Landstreet has studied and toyed with other, more involved composting processes for his own enjoyment. A permanent student, one recent experiment was a fish emulsion. “Most of the information I found [about fish emulsion] was from Pacific Islanders,” he explains, but he adapted that information to fit methods that were accessible to him. Luckily, there are lakes in his area that need fish taken out of them as a matter of management. Landstreet will collect some fish—the smaller the better— and chop them up, mixing that with equal parts of sawdust. From here, he’ll dilute one teaspoon of molasses into a couple of gallons of water and stir that into the fishy sawdust. It’s a different take on the age-old legend of the Native Americans teaching Europeans to bury a fish under each plant. Though he hasn’t used this mixture in his garden yet, he believes that it turned out well and enjoyed the process anyway.

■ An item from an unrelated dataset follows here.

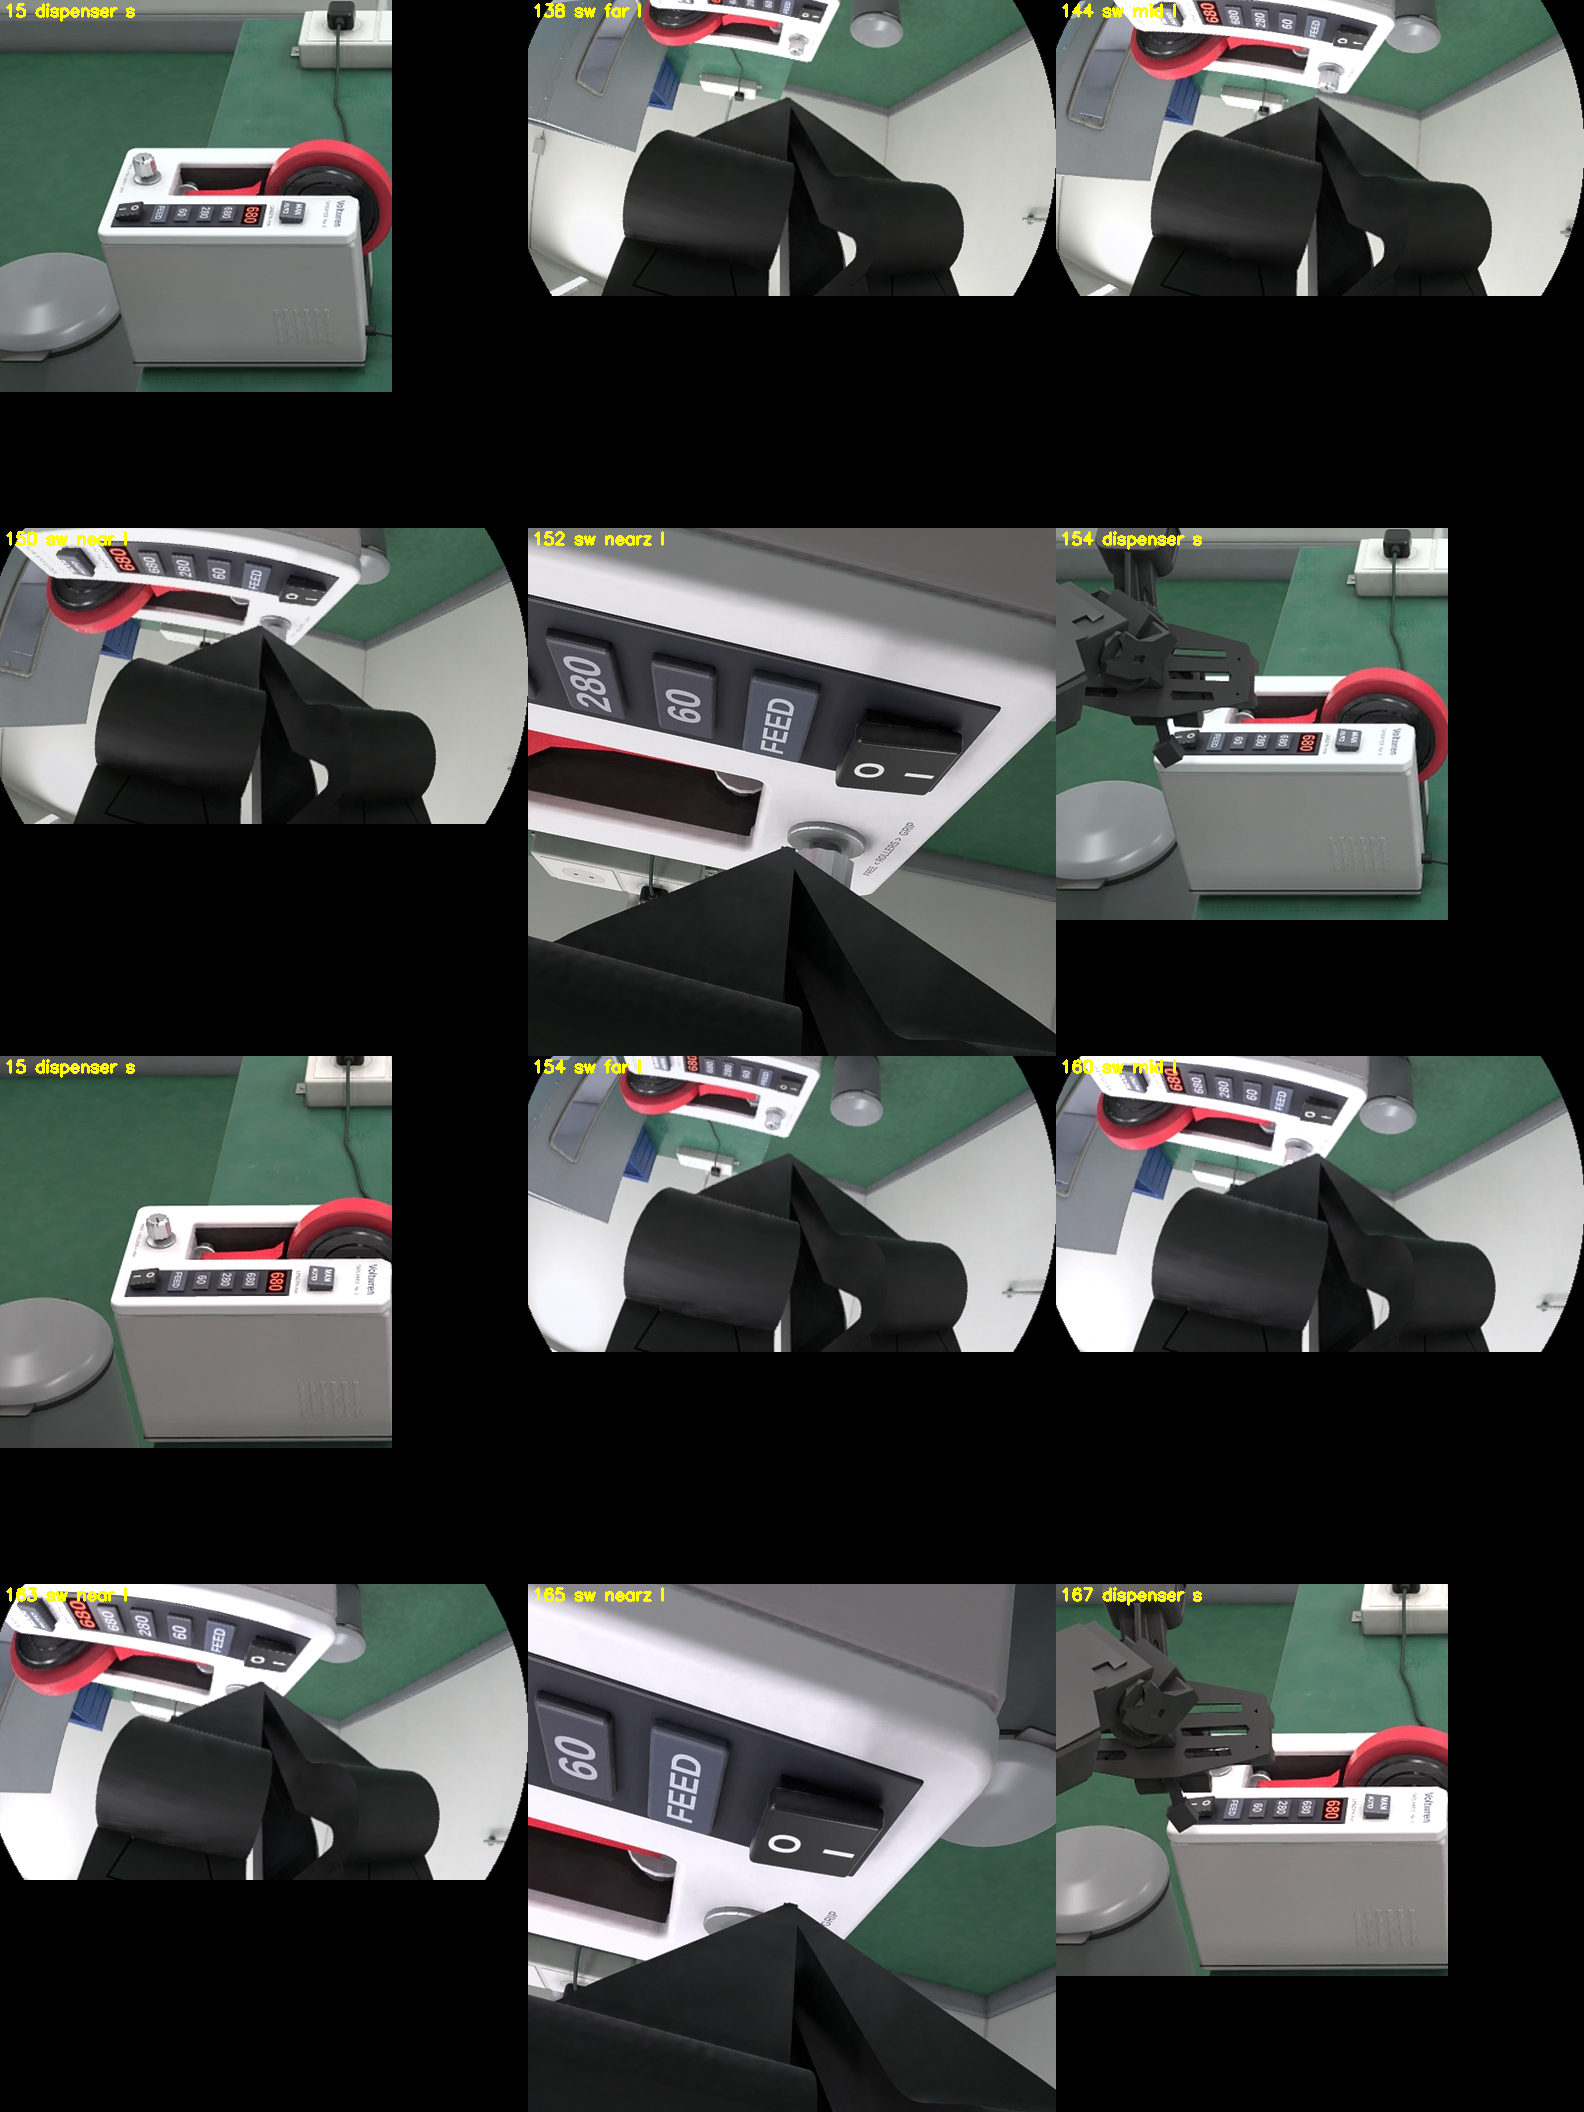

While a hobby for most of us, composting can be a very serious business for some. A woman near Fairfax Farms runs a worm farm, collecting the castings they leave behind. She’ll then sell these castings for five dollars per pound. That’s a pretty steep price for dirt! While many farmers may struggle to build their compost pile in the winter, when everything but manure is cold and brown, one permaculture method of winter building allows hot compost to thrive. These farmers will snake hot water pipes through their compost pile, building the “lasagna layers” on top of them. Keeping the compost hot year-round allows all of the materials layered in to decompose faster, helping the permaculture farm to keep to its credo of “waste not, want not.”

YOU DO WHAT YOU CAN

Whether you have a small apartment with some tomato plants in bags or ninety acres of farmland to maintain, composting is a hobby that gives back. There are only a few absolutely necessary staples to keep your pile (or bucket) healthy: One, mix together some amount of “brown” ingredients like paper or straw with “green” ingredients like manure or food scraps. Two, make sure you give that mush a good stir once in a while. And finally, make sure your pile is getting enough airflow. This can be done by keeping it in an outdoor pile, drilling holes in a bucket, or buying a container specifically made for compost. With these basic steps, you have everything you need and are free to explore and experiment on your own. Whether you choose to dump food scraps into some dirt, carefully curate a perfect ratio, chop up some little fish, or run new pipes through your property, it’s all about what you have the time and will for. It’s just dirt, after all!